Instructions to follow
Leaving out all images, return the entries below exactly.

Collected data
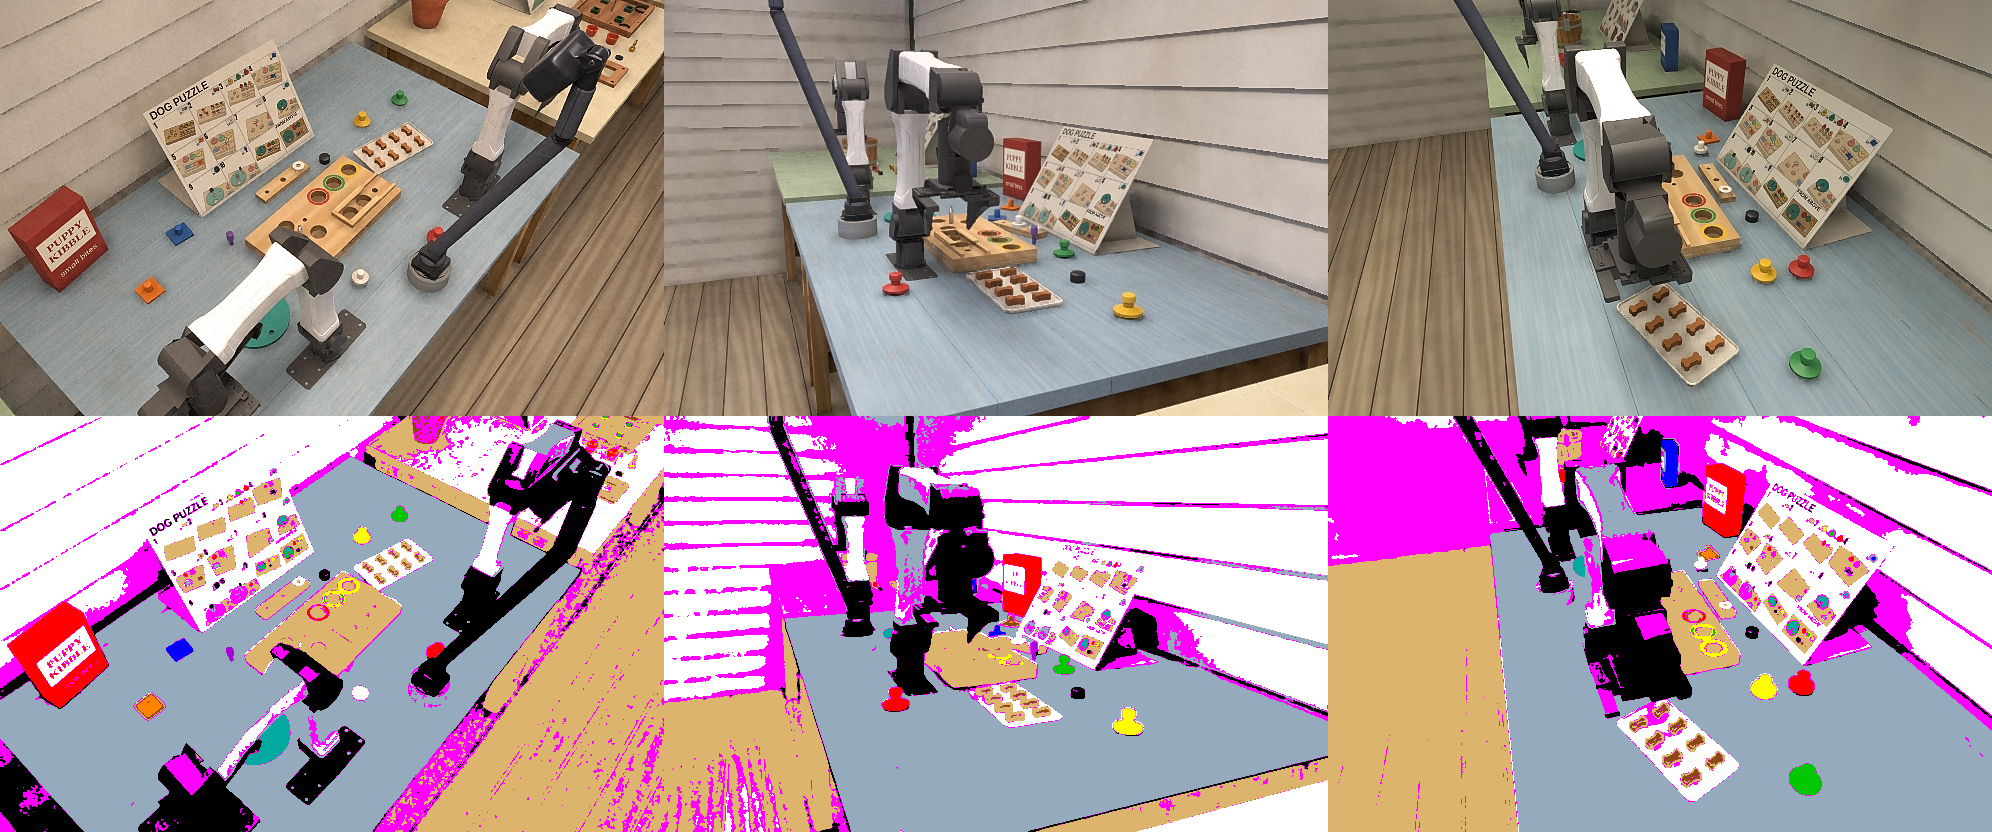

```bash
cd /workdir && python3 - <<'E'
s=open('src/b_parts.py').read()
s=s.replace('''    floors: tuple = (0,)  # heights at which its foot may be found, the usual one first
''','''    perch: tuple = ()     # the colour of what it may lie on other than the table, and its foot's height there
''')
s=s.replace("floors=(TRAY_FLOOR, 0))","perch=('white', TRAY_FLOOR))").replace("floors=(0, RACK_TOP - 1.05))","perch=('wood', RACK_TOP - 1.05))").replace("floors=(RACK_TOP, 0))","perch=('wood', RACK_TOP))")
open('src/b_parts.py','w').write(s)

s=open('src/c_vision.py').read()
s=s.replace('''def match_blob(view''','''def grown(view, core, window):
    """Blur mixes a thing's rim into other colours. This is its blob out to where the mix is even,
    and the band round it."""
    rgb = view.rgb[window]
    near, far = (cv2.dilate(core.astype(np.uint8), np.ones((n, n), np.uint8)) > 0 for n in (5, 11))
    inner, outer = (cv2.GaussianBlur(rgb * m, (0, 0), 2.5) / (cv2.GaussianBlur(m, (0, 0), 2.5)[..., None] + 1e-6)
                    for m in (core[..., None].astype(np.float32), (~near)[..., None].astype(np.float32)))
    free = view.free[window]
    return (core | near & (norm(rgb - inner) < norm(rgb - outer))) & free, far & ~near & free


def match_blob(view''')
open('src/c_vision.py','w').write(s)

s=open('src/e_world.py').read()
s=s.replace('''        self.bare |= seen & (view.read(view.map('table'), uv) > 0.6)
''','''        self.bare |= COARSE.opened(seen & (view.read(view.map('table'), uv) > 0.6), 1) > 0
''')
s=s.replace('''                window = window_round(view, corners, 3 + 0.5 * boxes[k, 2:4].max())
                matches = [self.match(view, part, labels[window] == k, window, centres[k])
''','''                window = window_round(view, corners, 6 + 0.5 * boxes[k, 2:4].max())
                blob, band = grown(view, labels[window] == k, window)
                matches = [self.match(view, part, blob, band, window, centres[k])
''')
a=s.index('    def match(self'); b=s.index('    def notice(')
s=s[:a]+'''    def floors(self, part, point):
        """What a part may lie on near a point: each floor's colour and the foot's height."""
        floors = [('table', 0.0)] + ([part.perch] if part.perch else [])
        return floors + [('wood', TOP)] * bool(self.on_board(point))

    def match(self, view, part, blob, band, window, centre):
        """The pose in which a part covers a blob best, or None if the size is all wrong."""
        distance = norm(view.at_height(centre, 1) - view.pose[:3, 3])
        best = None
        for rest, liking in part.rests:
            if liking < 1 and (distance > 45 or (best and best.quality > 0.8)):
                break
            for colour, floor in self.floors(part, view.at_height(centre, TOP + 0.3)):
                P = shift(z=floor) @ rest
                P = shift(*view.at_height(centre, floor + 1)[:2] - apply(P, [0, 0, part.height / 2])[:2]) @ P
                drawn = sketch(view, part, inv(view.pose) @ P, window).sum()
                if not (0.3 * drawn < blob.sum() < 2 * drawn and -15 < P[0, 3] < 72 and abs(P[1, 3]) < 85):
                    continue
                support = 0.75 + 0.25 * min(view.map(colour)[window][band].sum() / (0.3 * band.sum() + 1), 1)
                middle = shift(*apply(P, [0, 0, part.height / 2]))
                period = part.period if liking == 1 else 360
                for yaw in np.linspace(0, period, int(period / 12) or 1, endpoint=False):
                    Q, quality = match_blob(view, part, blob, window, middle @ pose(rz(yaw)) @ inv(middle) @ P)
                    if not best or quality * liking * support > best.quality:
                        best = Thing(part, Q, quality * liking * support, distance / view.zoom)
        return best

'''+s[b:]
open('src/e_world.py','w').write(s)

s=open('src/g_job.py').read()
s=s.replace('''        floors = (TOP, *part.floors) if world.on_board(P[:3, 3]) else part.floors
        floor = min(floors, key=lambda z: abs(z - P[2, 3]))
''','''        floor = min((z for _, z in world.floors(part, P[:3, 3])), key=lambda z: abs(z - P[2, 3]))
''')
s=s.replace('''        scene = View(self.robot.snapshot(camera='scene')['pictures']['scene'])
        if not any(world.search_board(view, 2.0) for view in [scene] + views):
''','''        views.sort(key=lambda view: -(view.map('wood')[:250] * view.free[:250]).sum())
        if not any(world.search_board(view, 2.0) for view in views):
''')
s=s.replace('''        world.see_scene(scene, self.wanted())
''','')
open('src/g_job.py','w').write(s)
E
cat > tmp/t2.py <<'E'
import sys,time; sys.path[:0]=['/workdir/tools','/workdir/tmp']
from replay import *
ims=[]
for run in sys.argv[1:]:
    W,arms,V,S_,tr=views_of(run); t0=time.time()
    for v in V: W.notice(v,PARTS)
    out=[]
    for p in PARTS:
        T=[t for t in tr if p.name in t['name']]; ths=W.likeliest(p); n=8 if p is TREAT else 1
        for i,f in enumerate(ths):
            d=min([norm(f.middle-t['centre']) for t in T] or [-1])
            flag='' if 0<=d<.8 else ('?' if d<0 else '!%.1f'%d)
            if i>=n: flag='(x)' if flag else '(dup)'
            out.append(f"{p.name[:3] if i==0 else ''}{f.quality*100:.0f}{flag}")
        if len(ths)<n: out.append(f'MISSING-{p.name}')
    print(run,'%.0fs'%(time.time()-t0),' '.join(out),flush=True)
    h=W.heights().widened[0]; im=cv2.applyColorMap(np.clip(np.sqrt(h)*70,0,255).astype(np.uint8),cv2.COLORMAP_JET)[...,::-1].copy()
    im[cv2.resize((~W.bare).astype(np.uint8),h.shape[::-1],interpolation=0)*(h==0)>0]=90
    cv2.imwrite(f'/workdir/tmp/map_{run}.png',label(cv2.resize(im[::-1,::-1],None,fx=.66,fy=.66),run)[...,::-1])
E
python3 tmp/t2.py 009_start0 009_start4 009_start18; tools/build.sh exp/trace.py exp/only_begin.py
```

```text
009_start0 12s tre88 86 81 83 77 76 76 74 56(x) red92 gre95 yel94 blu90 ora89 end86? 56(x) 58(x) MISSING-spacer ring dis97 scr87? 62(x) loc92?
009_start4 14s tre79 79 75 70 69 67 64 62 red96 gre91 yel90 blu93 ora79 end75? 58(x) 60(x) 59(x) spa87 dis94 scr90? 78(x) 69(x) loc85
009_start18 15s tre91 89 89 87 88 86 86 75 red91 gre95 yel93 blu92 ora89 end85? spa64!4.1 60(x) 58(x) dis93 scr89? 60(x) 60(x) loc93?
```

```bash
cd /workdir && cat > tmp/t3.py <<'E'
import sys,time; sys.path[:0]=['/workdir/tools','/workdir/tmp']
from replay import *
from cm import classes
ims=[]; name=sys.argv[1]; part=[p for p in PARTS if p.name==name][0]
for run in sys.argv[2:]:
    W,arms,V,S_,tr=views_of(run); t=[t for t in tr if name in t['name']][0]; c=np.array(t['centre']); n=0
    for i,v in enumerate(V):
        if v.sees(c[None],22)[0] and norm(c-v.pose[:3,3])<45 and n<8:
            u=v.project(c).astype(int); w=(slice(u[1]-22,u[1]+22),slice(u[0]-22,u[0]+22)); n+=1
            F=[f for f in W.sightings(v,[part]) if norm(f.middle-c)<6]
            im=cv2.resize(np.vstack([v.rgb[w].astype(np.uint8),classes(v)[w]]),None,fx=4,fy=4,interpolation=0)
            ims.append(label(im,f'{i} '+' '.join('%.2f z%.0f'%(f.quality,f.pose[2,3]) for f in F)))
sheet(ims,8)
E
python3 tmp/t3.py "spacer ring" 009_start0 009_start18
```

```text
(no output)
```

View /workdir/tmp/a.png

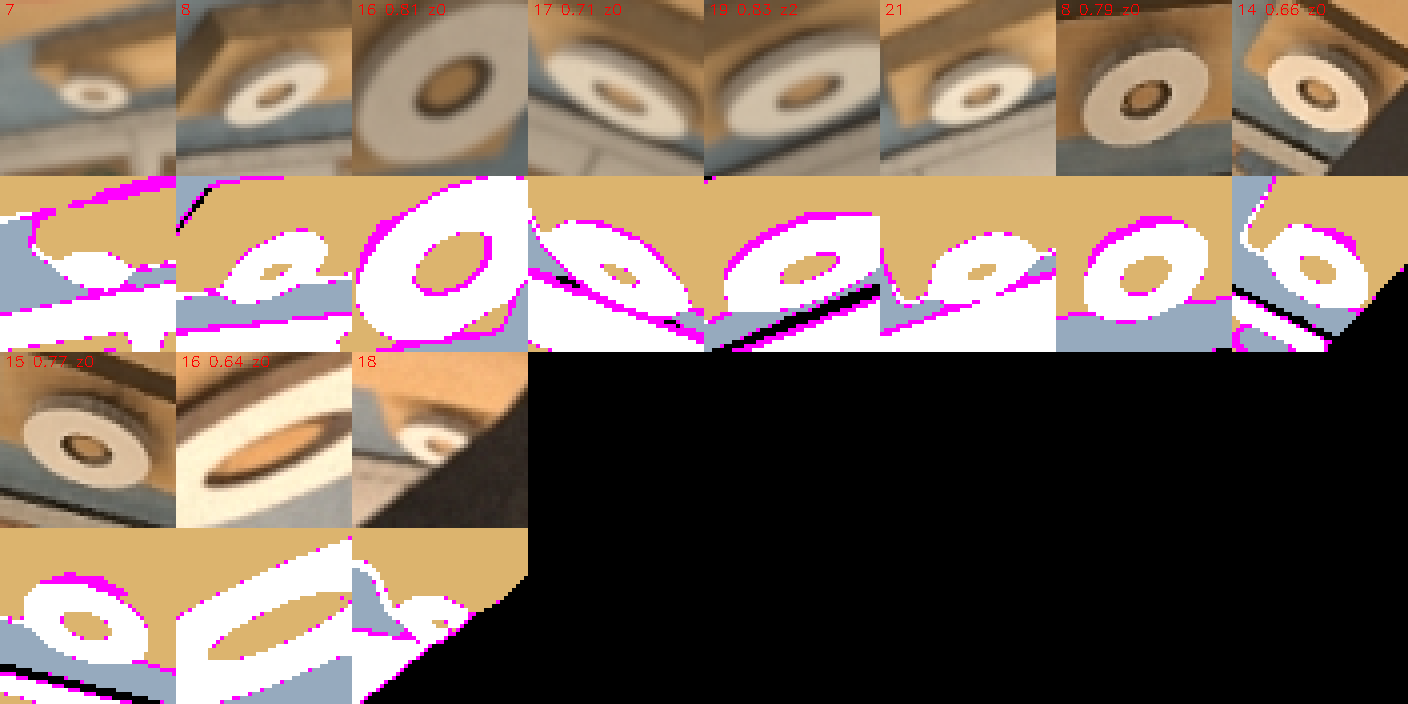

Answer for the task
```bash
cd /workdir && python3 - <<'E'
s=open('src/b_parts.py').read()
s=s.replace('''    floors: tuple = (0,)  # heights at which its foot may be found, the usual one first
''','''    perch: tuple = ()     # the colour of what it may lie on other than the table, and its foot's height there
''')
s=s.replace("floors=(TRAY_FLOOR, 0))","perch=('white', TRAY_FLOOR))").replace("floors=(0, RACK_TOP - 1.05))","perch=('wood', RACK_TOP - 1.05))").replace("floors=(RACK_TOP, 0))","perch=('wood', RACK_TOP))")
open('src/b_parts.py','w').write(s)

s=open('src/c_vision.py').read()
s=s.replace('''def match_blob(view''','''def grown(view, core, window):
    """Blur mixes a thing's rim into other colours. This is its blob out to where the mix is even,
    and the band round it."""
    rgb = view.rgb[window]
    near, far = (cv2.dilate(core.astype(np.uint8), np.ones((n, n), np.uint8)) > 0 for n in (5, 11))
    inner, outer = (cv2.GaussianBlur(rgb * m, (0, 0), 2.5) / (cv2.GaussianBlur(m, (0, 0), 2.5)[..., None] + 1e-6)
                    for m in (core[..., None].astype(np.float32), (~near)[..., None].astype(np.float32)))
    free = view.free[window]
    return (core | near & (norm(rgb - inner) < norm(rgb - outer))) & free, far & ~near & free


def match_blob(view''')
open('src/c_vision.py','w').write(s)

s=open('src/e_world.py').read()
s=s.replace('''        self.bare |= seen & (view.read(view.map('table'), uv) > 0.6)
''','''        self.bare |= COARSE.opened(seen & (view.read(view.map('table'), uv) > 0.6), 1) > 0
''')
s=s.replace('''                window = window_round(view, corners, 3 + 0.5 * boxes[k, 2:4].max())
                matches = [self.match(view, part, labels[window] == k, window, centres[k])
''','''                window = window_round(view, corners, 6 + 0.5 * boxes[k, 2:4].max())
                blob, band = grown(view, labels[window] == k, window)
                matches = [self.match(view, part, blob, band, window, centres[k])
''')
a=s.index('    def match(self'); b=s.index('    def notice(')
s=s[:a]+'''    def floors(self, part, point):
        """What a part may lie on near a point: each floor's colour and the foot's height."""
        floors = [('table', 0.0)] + ([part.perch] if part.perch else [])
        return floors + [('wood', TOP)] * bool(self.on_board(point))

    def match(self, view, part, blob, band, window, centre):
        """The pose in which a part covers a blob best, or None if the size is all wrong."""
        distance = norm(view.at_height(centre, 1) - view.pose[:3, 3])
        best = None
        for rest, liking in part.rests:
            if liking < 1 and (distance > 45 or (best and best.quality > 0.8)):
                break
            for colour, floor in self.floors(part, view.at_height(centre, TOP + 0.3)):
                P = shift(z=floor) @ rest
                P = shift(*view.at_height(centre, floor + 1)[:2] - apply(P, [0, 0, part.height / 2])[:2]) @ P
                drawn = sketch(view, part, inv(view.pose) @ P, window).sum()
                if not (0.3 * drawn < blob.sum() < 2 * drawn and -15 < P[0, 3] < 72 and abs(P[1, 3]) < 85):
                    continue
                support = 0.75 + 0.25 * min(view.map(colour)[window][band].sum() / (0.3 * band.sum() + 1), 1)
                middle = shift(*apply(P, [0, 0, part.height / 2]))
                period = part.period if liking == 1 else 360
                for yaw in np.linspace(0, period, int(period / 12) or 1, endpoint=False):
                    Q, quality = match_blob(view, part, blob, window, middle @ pose(rz(yaw)) @ inv(middle) @ P)
                    if not best or quality * liking * support > best.quality:
                        best = Thing(part, Q, quality * liking * support, distance / view.zoom)
        return best

'''+s[b:]
open('src/e_world.py','w').write(s)

s=open('src/g_job.py').read()
s=s.replace('''        floors = (TOP, *part.floors) if world.on_board(P[:3, 3]) else part.floors
        floor = min(floors, key=lambda z: abs(z - P[2, 3]))
''','''        floor = min((z for _, z in world.floors(part, P[:3, 3])), key=lambda z: abs(z - P[2, 3]))
''')
s=s.replace('''        scene = View(self.robot.snapshot(camera='scene')['pictures']['scene'])
        if not any(world.search_board(view, 2.0) for view in [scene] + views):
''','''        views.sort(key=lambda view: -(view.map('wood')[:250] * view.free[:250]).sum())
        if not any(world.search_board(view, 2.0) for view in views):
''')
s=s.replace('''        world.see_scene(scene, self.wanted())
''','')
open('src/g_job.py','w').write(s)
E
cat > tmp/t2.py <<'E'
import sys,time; sys.path[:0]=['/workdir/tools','/workdir/tmp']
from replay import *
ims=[]
for run in sys.argv[1:]:
    W,arms,V,S_,tr=views_of(run); t0=time.time()
    for v in V: W.notice(v,PARTS)
    out=[]
    for p in PARTS:
        T=[t for t in tr if p.name in t['name']]; ths=W.likeliest(p); n=8 if p is TREAT else 1
        for i,f in enumerate(ths):
            d=min([norm(f.middle-t['centre']) for t in T] or [-1])
            flag='' if 0<=d<.8 else ('?' if d<0 else '!%.1f'%d)
            if i>=n: flag='(x)' if flag else '(dup)'
            out.append(f"{p.name[:3] if i==0 else ''}{f.quality*100:.0f}{flag}")
        if len(ths)<n: out.append(f'MISSING-{p.name}')
    print(run,'%.0fs'%(time.time()-t0),' '.join(out),flush=True)
    h=W.heights().widened[0]; im=cv2.applyColorMap(np.clip(np.sqrt(h)*70,0,255).astype(np.uint8),cv2.COLORMAP_JET)[...,::-1].copy()
    im[cv2.resize((~W.bare).astype(np.uint8),h.shape[::-1],interpolation=0)*(h==0)>0]=90
    cv2.imwrite(f'/workdir/tmp/map_{run}.png',label(cv2.resize(im[::-1,::-1],None,fx=.66,fy=.66),run)[...,::-1])
E
python3 tmp/t2.py 009_start0 009_start4 009_start18; tools/build.sh exp/trace.py exp/only_begin.py
```

```text
009_start0 12s tre88 86 81 83 77 76 76 74 56(x) red92 gre95 yel94 blu90 ora89 end86? 56(x) 58(x) MISSING-spacer ring dis97 scr87? 62(x) loc92?
009_start4 14s tre79 79 75 70 69 67 64 62 red96 gre91 yel90 blu93 ora79 end75? 58(x) 60(x) 59(x) spa87 dis94 scr90? 78(x) 69(x) loc85
009_start18 15s tre91 89 89 87 88 86 86 75 red91 gre95 yel93 blu92 ora89 end85? spa64!4.1 60(x) 58(x) dis93 scr89? 60(x) 60(x) loc93?
```

```bash
cd /workdir && cat > tmp/t3.py <<'E'
import sys,time; sys.path[:0]=['/workdir/tools','/workdir/tmp']
from replay import *
from cm import classes
ims=[]; name=sys.argv[1]; part=[p for p in PARTS if p.name==name][0]
for run in sys.argv[2:]:
    W,arms,V,S_,tr=views_of(run); t=[t for t in tr if name in t['name']][0]; c=np.array(t['centre']); n=0
    for i,v in enumerate(V):
        if v.sees(c[None],22)[0] and norm(c-v.pose[:3,3])<45 and n<8:
            u=v.project(c).astype(int); w=(slice(u[1]-22,u[1]+22),slice(u[0]-22,u[0]+22)); n+=1
            F=[f for f in W.sightings(v,[part]) if norm(f.middle-c)<6]
            im=cv2.resize(np.vstack([v.rgb[w].astype(np.uint8),classes(v)[w]]),None,fx=4,fy=4,interpolation=0)
            ims.append(label(im,f'{i} '+' '.join('%.2f z%.0f'%(f.quality,f.pose[2,3]) for f in F)))
sheet(ims,8)
E
python3 tmp/t3.py "spacer ring" 009_start0 009_start18
```

```text
(no output)
```

View /workdir/tmp/a.png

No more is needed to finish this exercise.